Japan has taken a different approach to the digital yen: Private banks will be responsible for issuing the digital currency as part of an experiment. A group of 30 large enterprises (the three largest banks, plus brokerage companies, retailers, and others) will start issuing digital currency in 2021 with a common settlement platform.
Japanese people strongly prefer physical money to non-cash payments, which account for only 20% of the total payments there, according to Reuters. Thus, the digital yen initiative is set to boost the country’s progression to using digital means of payment.
Sweden started a CBDC pilot project known as e-krona in February 2020. The government, which is working on having Sweden become the world’s first cashless society, is already considering the possibility of a full transition to digital currency. Bloomberg reports that Sweden could be ready for this by as early as November 2022.
The Bank of England has announced that the discussions on digital currency are underway. In news reports, the governor of the bank, Andrew Bailey, said he believes that the possibility of launching such a project will appear after the coronavirus pandemic subsides.
In the U.S., the Federal Reserve System said that research on this topic is being carried out to better understand the opportunities and risks associated with CBDCs. In addition, the Federal Reserve Bank of Boston is collaborating with the Massachusetts Institute of Technology to build a hypothetical digital currency for central bank use.
Why Central Banks Are Interested in Digital Currencies
As the above listing indicates, CBDC implementation projects take time for both consideration and preparation. It will take years to adopt such concepts and even longer for everyday people to get used to them.
Still, the fact that several major countries are interested in introducing digital currencies is highly significant. It’s certainly not about coming up with a rival to cryptocurrencies. Here are some of the reasons these countries are looking into implementing CBDCs:
- It will encourage further digitalization with its benefits of faster and more secure transactions.
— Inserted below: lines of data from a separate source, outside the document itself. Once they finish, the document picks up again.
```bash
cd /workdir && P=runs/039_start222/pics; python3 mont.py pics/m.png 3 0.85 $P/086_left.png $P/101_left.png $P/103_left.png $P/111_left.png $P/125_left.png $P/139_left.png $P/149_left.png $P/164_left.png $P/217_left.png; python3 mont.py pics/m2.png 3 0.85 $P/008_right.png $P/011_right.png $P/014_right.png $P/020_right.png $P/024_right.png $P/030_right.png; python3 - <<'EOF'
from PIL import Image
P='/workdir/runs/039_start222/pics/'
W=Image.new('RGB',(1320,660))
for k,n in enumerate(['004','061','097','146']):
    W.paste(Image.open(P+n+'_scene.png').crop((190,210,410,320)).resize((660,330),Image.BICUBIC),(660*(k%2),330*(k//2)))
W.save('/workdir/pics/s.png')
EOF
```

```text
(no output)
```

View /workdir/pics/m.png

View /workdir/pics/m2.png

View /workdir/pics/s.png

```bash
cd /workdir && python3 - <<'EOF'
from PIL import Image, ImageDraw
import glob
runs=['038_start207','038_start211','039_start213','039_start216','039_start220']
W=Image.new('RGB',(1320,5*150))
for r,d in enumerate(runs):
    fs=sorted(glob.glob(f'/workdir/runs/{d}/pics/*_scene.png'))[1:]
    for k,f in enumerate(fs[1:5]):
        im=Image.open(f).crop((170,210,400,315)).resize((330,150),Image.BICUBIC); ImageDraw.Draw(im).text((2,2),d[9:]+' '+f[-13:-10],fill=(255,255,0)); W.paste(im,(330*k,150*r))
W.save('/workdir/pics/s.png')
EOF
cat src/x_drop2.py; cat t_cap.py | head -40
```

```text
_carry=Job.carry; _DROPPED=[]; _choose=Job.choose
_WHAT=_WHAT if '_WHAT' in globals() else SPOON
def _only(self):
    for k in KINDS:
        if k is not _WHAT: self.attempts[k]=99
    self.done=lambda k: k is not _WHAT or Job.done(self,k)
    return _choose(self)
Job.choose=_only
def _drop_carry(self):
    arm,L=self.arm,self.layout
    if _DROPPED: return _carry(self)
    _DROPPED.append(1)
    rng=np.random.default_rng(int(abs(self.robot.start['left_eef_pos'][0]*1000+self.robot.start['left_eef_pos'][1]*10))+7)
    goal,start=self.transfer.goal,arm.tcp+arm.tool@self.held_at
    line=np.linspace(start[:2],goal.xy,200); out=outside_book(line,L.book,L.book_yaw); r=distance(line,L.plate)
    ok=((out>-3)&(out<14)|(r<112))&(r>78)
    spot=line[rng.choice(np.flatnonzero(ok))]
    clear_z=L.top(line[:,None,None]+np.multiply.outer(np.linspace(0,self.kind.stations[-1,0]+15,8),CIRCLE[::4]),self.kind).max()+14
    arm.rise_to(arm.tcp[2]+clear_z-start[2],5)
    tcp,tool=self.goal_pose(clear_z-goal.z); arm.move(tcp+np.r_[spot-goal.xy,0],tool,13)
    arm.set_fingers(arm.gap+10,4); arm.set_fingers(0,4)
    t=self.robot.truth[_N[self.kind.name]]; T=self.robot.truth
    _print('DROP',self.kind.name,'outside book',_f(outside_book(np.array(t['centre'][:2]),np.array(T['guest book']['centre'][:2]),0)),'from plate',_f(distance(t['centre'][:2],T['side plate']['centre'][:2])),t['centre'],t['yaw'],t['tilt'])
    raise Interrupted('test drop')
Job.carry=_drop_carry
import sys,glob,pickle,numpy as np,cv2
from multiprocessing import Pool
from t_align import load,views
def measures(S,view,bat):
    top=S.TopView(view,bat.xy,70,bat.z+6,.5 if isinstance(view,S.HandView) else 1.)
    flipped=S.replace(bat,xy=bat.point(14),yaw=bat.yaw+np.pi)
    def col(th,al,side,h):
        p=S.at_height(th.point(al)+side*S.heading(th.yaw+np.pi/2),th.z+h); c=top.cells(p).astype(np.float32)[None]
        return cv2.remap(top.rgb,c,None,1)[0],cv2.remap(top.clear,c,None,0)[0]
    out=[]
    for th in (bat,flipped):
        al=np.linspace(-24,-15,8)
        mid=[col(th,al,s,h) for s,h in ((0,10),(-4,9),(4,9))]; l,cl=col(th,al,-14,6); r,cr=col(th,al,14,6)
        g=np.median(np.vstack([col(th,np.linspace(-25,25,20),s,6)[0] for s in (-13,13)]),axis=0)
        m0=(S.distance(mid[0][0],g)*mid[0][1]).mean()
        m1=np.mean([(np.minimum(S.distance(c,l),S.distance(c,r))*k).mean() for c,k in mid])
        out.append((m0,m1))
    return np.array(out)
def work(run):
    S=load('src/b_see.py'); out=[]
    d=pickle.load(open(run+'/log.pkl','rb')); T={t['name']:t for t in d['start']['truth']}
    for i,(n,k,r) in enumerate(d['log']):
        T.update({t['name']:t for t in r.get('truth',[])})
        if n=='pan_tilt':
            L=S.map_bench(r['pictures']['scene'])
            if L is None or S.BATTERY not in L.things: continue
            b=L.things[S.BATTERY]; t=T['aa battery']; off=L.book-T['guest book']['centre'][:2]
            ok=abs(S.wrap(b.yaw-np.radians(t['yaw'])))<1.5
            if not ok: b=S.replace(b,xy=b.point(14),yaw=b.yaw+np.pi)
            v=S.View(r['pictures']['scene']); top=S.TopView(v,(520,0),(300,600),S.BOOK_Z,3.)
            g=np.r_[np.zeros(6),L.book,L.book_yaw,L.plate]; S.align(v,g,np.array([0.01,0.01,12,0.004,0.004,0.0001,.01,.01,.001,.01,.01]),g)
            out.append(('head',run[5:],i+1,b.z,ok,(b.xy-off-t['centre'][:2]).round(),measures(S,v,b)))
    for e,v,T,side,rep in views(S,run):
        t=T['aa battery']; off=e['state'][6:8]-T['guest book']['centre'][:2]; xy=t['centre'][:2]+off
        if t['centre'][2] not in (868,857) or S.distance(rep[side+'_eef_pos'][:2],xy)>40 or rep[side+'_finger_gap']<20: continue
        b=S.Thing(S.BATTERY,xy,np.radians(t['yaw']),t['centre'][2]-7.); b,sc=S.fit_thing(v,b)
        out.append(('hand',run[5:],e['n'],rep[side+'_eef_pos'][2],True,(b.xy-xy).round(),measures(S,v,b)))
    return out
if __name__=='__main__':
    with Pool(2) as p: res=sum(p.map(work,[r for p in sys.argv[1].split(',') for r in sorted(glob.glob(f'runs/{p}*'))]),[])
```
- CBDCs will help make payments more inclusive by reaching rural areas and unbanked citizens more efficiently and securely.
- A digital currency will lower the costs of issuing and managing physical cash.
- CBDCs will be more convenient for tracking the flow of money.
- If the digital currency is interest-bearing, it can increase an economy’s reaction to changes in the policy rate, which will lead to enhancement of monetary policy transmission.
- Why Bitcoin and Retail Banking Make a Good Combination
- 7 Major Payment Trends that Will Shake Up Banking
- Why This Bank Is Betting Its Future on Blockchain Payments
But Will Digital Currencies Replace Cash?
To answer the question directly: Not in the near future. As we’ve established, CBDCs are only starting to emerge worldwide.
It’s true that Sweden plans to become a cashless society by March of 2023 or sooner. In fact, as of 2020 only 9% of its population used physical money. But it’s highly unlikely that this dramatic change in consumer spending habits will happen globally.
The issue in part is that not all people have access to technology. For instance, the global internet penetration rate is currently 59%, and as of the end of 2019, 51% of people couldn’t use the mobile internet due to lack of coverage, affordability, or digital skills, according to GSMA.
And of course, some people simply can’t break the cash habit. Though cash usage dropped from 2017 to 2020, 73% of Europeans still were using it for pocket money, according to ING research. 40% of the respondents explained it’s quicker to pay with cash for things like taxis, public transport and lunch.
When asked whether they wanted cash to disappear, only 11% strongly agreed, while 29% disagreed completely. Also, there are still small shops that only accept physical money. And, of course, cash is very prevalent in crimes, as it is easier to steal and harder to track.
Still, cash usage will likely continue decreasing with changing generations, but when it will disappear globally — if ever — is hard to say.